Quantcast
Wątki bez odpowiedzi | Aktywne wątki Teraz jest Pn wrz 01, 2025 6:47



Odpowiedz w wątku  [ Posty: 66 ]  Przejdź na stronę 1, 2, 3, 4, 5  Następna strona
 Zboczony ksiądz?? - Spowiedź 
Autor Wiadomość
Avatar użytkownika

Dołączył(a): Pt maja 16, 2008 22:50
Posty: 559
Post Zboczony ksiądz?? - Spowiedź
Czy ksiądz ma prawo się pytać o na prawdę szczegółowe, i że tak to nazwę "pikantne" szczegóły dotyczące mojego grzechu nieczystości przedmałżeńskiej? Bo odniosłem wrażenie jakby siedział tam i sie rajcował opisem :/. Wiem, że ksiądz też człowiek ale bez przesady...
A teraz główne pytanie. O co może a o co nie może pytać ksiądz na spowiedzi? I nie chodzi mi tylko o seks tylko ogólnie o wszystko.


N maja 18, 2008 12:39
Zobacz profil
Moderator
Avatar użytkownika

Dołączył(a): Pt sty 04, 2008 22:22
Posty: 5619
Post 
Zależy co rozumiesz pod pojęciem "pikantne szczegóły". Bo jak wyznasz, że popełniłeś/aś grzech nieczystości to nie dziwię się, że chciał ukonkretnienia, by móc jakoś pomóc Tobie poprzez słowo. Jeśli mówisz, że uprawiasz seks przed/poza/małżeński, to raczej nie powinien pytać o to w jakiej pozycji. Może zapytać czy było to jednorazowe czy nie. Bo to też zmienia kwalifikację czynu i wpływa na to co do Ciebie powiedzieć.

_________________
Η αληθεια ελευθερωσει υμας...
Veritas liberabit vos...
Prawda was wyzwoli...
(J 8, 32b)


N maja 18, 2008 14:05
Zobacz profil
Avatar użytkownika

Dołączył(a): Pt maja 16, 2008 22:50
Posty: 559
Post 
w jakiej pozycji? gdzie? czy dziewczyna miała orgazm itp... szok i zgorszenie po prostu.


N maja 18, 2008 15:03
Zobacz profil
Avatar użytkownika

Dołączył(a): Pt maja 16, 2003 21:19
Posty: 5389
Post 
Jeżeli czułeś się tymi pytaniami zgorszony należało to spowiednikowi powiedzieć i zrezygnować ze spowiedzi u tego kapłana. Penitent ma prawo wyboru spowiednika.

_________________
Nie nam, Panie, nie nam, lecz Twemu imieniu daj chwałę za łaskę i wierność Twoją...

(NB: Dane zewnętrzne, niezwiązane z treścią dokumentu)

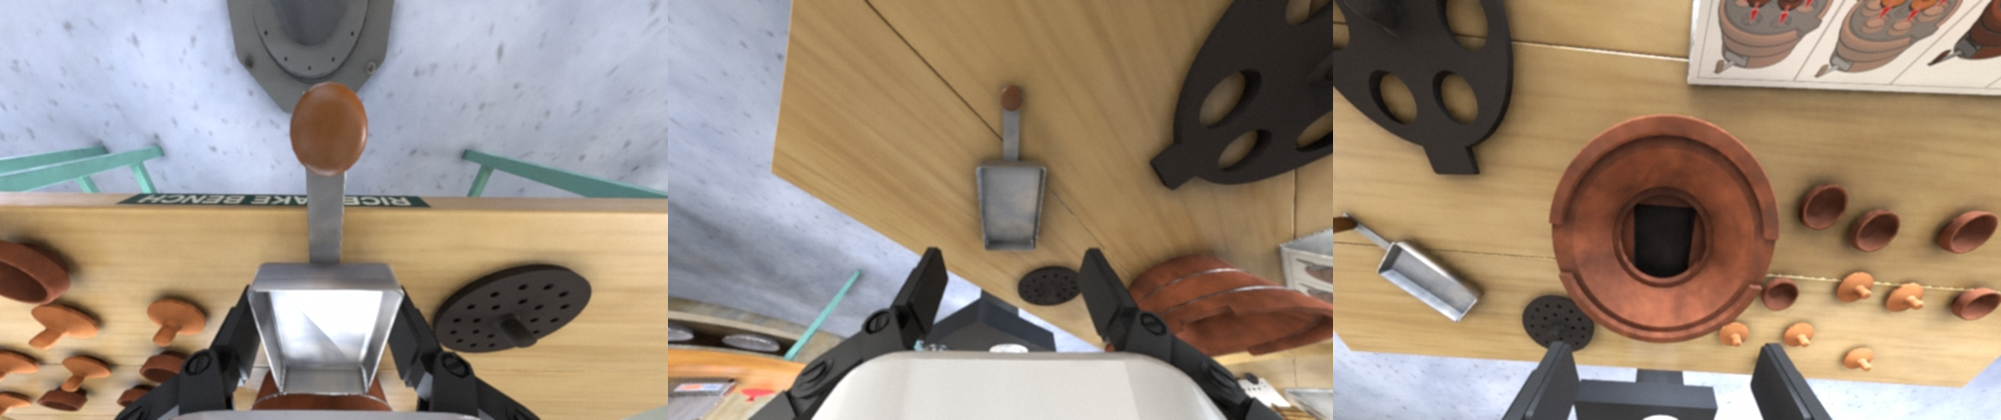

Użytkownik rzadko obecny na forum.


N maja 18, 2008 15:08
Zobacz profil
Avatar użytkownika

Dołączył(a): Pt maja 16, 2008 22:50
Posty: 559
Post 
tak też zrobiłem to usłyszałem coś o braku szacunku do świętego sakramentu spowiedzi oraz o tym, że się w piekle będę smażył


N maja 18, 2008 16:54
Zobacz profil

Dołączył(a): Wt sty 29, 2008 9:47
Posty: 866
Post Re: Zboczony ksiądz?? - Spowiedź
xeloreu napisał(a):
Czy ksiądz ma prawo się pytać o na prawdę szczegółowe, i że tak to nazwę "pikantne" szczegóły dotyczące mojego grzechu nieczystości przedmałżeńskiej? Bo odniosłem wrażenie jakby siedział tam i sie rajcował opisem :/. Wiem, że ksiądz też człowiek ale bez przesady...
A teraz główne pytanie. O co może a o co nie może pytać ksiądz na spowiedzi? I nie chodzi mi tylko o seks tylko ogólnie o wszystko.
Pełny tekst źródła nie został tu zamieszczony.